I have a confession which is that I’ve only seen a smattering of Futurama despite my adoration of golden age Simpsons. Part of my resistance is that my friends in college very aggressively took the corner of “Futurama > Simpsons” which I got very defensive about even though I haven’t seen the show. (I also am suspicious of any show that gets a cancellation revival, though that shouldn’t stop me from at least watching the original run.)

Futurama is probably pound-for-pound better than The Simpsons by now, and I would accept the opinion that it was even in 20XX, though I don’t think I share it.

Futurama was remarkably resilient to going on extended hiatuses until the latest revival, which has some high points, but it’s a bad sign for a pair of seasons that like 90% of the actual bad episodes of a show reside there.

I disagree with you slightly on WOMAN OF THE HOUR – for my money the very inconsequential nature of the core incident to the rise & fall of a serial killer makes it all the more of a relief when (For once!) a rather charming obscure starlet manages to avoid becoming part of the Butcher’s Bill for a serial killer one gimmick shy of becoming a full blown Slasher.

Think about it: think about just how many versions of this story would feed yet another young woman to the ******* who had the sheer nerve to approach her on Live TV, whether for that little extra thrill of satire, in the interests of black comedy or just because the mental image occurred to someone.
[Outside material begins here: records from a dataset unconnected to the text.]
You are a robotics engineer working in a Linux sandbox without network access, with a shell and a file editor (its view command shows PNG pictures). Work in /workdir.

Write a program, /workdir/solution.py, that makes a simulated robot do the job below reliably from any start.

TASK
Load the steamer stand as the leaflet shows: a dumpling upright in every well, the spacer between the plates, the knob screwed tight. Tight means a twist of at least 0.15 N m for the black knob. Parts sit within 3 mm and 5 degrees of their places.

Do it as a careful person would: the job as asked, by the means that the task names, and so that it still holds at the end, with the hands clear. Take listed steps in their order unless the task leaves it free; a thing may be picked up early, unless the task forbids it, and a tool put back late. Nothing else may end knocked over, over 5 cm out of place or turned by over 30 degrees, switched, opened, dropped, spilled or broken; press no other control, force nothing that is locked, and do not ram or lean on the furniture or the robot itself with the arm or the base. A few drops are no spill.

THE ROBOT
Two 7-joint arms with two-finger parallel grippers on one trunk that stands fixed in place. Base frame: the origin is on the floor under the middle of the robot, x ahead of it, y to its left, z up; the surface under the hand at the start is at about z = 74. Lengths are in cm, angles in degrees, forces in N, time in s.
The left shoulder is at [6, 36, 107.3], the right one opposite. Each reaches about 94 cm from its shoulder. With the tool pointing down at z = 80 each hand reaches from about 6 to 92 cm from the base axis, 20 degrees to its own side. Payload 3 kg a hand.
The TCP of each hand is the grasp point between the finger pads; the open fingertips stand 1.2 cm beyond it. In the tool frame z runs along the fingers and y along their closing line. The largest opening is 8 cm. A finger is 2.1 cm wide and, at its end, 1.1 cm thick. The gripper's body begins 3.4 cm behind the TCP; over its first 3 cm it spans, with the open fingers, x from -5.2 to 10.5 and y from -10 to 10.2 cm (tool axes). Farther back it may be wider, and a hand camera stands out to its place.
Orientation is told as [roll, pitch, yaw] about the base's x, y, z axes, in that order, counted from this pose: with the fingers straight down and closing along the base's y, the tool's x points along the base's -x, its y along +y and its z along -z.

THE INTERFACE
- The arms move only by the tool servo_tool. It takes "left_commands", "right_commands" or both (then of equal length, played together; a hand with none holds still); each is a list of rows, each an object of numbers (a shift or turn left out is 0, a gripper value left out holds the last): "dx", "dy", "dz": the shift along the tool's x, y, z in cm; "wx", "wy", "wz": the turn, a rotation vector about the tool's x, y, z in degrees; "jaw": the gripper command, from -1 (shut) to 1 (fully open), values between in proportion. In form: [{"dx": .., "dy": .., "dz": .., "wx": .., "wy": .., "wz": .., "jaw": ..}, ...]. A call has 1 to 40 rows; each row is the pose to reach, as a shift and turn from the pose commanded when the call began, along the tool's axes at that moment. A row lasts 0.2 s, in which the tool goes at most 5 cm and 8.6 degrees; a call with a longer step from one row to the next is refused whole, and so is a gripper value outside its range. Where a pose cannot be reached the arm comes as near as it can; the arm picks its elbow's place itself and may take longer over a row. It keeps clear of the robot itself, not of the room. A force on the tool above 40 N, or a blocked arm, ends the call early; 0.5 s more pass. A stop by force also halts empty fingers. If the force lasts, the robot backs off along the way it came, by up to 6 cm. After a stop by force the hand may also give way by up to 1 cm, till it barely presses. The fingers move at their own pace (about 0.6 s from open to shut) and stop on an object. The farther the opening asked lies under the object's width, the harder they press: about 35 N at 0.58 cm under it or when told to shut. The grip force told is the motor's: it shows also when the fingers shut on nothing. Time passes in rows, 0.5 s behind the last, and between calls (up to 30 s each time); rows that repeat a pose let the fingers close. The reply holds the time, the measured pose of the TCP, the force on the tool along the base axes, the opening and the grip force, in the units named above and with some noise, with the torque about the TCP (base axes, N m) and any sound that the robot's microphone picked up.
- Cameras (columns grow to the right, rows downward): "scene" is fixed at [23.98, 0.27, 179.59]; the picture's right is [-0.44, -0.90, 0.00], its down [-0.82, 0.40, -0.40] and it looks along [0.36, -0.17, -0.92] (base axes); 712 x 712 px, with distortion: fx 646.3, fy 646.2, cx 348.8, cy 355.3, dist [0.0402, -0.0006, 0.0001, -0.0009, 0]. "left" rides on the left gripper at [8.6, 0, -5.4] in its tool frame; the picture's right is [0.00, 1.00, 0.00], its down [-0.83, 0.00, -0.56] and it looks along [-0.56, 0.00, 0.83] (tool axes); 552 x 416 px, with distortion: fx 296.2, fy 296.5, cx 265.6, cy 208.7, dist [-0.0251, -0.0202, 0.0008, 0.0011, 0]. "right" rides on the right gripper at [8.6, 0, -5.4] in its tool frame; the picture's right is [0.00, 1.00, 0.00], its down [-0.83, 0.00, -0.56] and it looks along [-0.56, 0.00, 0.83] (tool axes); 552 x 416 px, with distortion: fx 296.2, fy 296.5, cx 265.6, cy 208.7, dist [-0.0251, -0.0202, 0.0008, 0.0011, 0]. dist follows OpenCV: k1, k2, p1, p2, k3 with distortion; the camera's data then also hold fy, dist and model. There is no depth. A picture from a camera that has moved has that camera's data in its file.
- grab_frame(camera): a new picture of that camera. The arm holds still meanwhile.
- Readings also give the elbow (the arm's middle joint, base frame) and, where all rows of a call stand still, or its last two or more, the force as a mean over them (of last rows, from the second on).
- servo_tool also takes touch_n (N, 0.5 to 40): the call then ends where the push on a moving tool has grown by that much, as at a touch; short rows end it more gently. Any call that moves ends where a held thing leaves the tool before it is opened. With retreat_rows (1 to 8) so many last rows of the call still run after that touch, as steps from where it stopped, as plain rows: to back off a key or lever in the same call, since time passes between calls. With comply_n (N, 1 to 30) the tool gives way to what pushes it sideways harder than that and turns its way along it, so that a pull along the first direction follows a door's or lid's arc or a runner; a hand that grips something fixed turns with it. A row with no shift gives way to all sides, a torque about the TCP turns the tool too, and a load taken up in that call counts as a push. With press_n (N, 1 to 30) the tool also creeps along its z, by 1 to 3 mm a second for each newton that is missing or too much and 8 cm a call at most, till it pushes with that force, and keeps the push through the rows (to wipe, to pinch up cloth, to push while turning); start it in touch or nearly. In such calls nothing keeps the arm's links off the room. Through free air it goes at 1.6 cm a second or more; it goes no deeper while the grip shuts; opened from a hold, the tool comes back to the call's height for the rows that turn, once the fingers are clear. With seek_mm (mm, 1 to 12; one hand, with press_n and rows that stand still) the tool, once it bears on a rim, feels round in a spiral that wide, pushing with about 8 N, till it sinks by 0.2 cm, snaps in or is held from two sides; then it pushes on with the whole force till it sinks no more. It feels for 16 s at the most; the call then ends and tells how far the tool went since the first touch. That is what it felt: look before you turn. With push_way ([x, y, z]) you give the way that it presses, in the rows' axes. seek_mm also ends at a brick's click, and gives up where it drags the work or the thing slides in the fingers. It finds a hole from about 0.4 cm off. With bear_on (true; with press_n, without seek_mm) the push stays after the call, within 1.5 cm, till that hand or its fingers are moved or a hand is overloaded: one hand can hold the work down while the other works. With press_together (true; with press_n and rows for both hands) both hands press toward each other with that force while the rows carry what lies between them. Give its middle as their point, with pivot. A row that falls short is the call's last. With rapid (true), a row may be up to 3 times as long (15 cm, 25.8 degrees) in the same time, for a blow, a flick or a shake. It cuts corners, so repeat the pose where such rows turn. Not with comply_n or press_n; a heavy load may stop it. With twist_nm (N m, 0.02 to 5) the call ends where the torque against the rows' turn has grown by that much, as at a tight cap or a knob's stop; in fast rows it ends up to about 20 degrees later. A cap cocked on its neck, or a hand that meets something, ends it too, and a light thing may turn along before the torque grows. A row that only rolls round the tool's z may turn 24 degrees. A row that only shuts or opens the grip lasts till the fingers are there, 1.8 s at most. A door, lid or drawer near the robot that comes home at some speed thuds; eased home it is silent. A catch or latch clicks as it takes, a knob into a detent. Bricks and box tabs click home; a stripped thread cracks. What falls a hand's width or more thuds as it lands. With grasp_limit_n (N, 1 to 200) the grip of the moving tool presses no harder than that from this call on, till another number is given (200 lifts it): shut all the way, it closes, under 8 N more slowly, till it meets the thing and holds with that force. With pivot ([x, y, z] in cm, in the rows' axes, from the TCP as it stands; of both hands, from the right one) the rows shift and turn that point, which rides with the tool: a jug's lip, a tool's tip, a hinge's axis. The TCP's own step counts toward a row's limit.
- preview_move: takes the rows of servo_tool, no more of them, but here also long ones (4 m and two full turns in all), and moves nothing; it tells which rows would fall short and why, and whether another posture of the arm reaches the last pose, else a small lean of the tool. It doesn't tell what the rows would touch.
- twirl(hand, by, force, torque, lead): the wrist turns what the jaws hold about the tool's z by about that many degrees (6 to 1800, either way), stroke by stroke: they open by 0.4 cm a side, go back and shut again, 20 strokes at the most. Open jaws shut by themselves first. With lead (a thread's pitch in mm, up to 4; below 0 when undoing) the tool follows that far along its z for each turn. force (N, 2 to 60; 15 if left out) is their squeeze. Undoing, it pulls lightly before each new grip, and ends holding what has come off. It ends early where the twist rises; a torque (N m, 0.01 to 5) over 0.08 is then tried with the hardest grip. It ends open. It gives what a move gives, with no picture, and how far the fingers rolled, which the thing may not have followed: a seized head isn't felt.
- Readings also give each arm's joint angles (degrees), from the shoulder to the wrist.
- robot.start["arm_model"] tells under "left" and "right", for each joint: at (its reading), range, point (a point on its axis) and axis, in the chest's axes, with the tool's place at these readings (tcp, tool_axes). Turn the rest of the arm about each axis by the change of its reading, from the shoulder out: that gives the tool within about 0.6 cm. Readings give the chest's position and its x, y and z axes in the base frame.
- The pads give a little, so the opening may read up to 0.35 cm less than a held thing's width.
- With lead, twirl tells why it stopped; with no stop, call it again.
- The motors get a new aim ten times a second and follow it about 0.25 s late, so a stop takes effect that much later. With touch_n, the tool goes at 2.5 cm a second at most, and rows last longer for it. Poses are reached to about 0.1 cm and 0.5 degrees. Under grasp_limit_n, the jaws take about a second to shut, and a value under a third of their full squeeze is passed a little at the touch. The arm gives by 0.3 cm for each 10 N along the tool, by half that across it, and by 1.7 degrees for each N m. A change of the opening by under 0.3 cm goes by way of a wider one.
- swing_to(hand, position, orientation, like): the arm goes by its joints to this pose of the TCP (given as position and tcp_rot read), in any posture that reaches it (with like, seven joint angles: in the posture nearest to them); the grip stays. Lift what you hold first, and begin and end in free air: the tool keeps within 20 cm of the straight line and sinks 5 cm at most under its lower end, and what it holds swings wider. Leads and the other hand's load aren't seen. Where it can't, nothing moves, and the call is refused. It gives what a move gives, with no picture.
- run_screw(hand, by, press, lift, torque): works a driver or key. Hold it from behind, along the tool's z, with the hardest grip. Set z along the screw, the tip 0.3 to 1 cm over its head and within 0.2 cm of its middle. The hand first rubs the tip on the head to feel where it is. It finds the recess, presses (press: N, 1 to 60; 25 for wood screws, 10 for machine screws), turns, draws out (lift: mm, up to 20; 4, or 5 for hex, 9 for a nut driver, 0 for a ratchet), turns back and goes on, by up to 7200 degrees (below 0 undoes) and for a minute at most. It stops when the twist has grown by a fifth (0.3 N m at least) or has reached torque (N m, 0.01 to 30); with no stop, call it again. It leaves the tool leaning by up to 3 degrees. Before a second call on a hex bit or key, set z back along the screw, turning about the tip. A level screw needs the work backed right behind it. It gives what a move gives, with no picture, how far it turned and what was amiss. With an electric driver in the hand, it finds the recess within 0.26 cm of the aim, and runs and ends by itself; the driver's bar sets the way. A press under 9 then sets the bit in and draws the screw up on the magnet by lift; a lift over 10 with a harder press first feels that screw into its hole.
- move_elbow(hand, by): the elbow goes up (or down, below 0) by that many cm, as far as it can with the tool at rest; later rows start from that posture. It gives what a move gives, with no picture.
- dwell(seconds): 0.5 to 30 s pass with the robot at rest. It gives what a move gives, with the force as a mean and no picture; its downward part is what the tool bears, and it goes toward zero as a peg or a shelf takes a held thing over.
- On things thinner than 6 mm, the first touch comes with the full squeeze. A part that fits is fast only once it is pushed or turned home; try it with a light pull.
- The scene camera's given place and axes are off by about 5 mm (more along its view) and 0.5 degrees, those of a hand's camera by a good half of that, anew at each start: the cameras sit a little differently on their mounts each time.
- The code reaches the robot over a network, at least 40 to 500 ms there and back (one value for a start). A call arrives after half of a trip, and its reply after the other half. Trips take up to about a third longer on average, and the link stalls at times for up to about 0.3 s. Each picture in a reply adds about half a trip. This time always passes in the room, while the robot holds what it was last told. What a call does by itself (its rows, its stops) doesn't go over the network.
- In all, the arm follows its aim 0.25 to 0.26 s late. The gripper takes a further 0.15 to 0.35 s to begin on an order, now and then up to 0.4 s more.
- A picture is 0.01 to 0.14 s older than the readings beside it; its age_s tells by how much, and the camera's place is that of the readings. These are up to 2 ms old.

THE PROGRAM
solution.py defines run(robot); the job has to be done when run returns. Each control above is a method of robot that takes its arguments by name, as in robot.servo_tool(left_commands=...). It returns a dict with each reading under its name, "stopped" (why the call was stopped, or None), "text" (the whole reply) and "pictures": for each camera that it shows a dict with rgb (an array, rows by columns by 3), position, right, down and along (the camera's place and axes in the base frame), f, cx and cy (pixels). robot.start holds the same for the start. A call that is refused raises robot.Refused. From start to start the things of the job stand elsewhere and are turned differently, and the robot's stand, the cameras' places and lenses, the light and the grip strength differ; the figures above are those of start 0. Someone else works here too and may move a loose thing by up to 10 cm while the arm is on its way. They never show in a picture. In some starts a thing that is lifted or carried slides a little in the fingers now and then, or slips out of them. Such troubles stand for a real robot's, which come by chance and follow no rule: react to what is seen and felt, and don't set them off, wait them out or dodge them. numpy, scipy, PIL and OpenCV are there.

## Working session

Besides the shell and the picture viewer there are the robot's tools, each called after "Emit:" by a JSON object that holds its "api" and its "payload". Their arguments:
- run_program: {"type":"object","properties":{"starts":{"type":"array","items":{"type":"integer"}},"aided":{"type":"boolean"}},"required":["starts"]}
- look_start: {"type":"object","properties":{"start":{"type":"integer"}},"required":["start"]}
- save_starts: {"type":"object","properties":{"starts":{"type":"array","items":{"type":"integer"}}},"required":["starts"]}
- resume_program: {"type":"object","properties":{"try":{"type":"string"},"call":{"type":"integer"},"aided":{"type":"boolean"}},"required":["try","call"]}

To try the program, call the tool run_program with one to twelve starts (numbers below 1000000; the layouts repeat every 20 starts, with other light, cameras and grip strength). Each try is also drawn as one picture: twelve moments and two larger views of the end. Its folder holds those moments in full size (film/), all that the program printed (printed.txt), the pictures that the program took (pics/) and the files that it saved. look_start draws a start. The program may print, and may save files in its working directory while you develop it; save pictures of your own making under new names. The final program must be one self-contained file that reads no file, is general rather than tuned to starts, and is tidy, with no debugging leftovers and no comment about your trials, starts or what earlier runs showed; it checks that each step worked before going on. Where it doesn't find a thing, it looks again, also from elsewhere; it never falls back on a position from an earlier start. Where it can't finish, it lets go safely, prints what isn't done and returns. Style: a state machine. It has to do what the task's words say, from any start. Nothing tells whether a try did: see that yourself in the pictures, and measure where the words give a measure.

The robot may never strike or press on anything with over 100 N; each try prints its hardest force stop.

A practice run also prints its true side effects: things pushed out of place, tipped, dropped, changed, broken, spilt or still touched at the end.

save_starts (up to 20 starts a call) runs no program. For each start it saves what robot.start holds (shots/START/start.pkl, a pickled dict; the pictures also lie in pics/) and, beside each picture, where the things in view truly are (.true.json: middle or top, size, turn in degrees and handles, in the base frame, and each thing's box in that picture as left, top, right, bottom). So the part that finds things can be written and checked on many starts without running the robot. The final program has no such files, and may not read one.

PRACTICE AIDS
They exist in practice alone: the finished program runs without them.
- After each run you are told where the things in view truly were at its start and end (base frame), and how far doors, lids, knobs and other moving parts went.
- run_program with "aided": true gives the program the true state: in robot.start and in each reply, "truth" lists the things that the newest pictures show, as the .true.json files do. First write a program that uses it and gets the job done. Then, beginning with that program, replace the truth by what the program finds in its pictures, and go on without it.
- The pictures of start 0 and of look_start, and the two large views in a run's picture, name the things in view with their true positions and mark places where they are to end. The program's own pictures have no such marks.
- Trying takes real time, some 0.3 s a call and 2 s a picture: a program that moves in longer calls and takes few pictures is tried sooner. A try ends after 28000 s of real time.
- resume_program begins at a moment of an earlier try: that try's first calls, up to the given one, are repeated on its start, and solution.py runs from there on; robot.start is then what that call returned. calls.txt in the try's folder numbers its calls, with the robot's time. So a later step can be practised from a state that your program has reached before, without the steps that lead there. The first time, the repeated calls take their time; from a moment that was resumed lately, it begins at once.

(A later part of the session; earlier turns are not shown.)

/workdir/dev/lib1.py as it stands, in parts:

This is, admittedly, looking at things on a rather meta level – put another way, the core story drives home the tragedy and horror of all those other scenes by making it painfully clear that, with a little luck, those other girls might have survived their brush with a killer (and the killer himself might have been brought to book far earlier).

There is a weird and satisfying modulation of the tension of having Kendrick escape by the skin of her teeth rather than become a final girl. It’s a little more realistic, I suppose. And the pretense of having it be on live TV definitely adds a built-in layer of commentary on how we as a culture gawk at victims. Glad this one worked for you!

By the way, I’m not sure if you share my lightly-warped sense of humour, but I’ve been watching Ms. Julianne Nicholson in another mother-and-daughter misadventure on BBC 1 for the past two Saturdays.

Why should this be funny? Why because the show is called DOPE GIRLS (and the show almost certainly lives up to the mental image that name likely gives you, so long as it’s a rather brutally Pulp crime drama set in London’s underworld just after the First World War).

I’ve actually been looking for more Nicholson content to watch. I haven’t seen her in much but she’s been grinding the indie movie scene for 20 years now. Will keep Dope Girls in mind even though I don’t do too much TV these days.

I just read your review of it and it’s definitely possible I’m underselling the potency of its observations on aging and intergenerational relationships.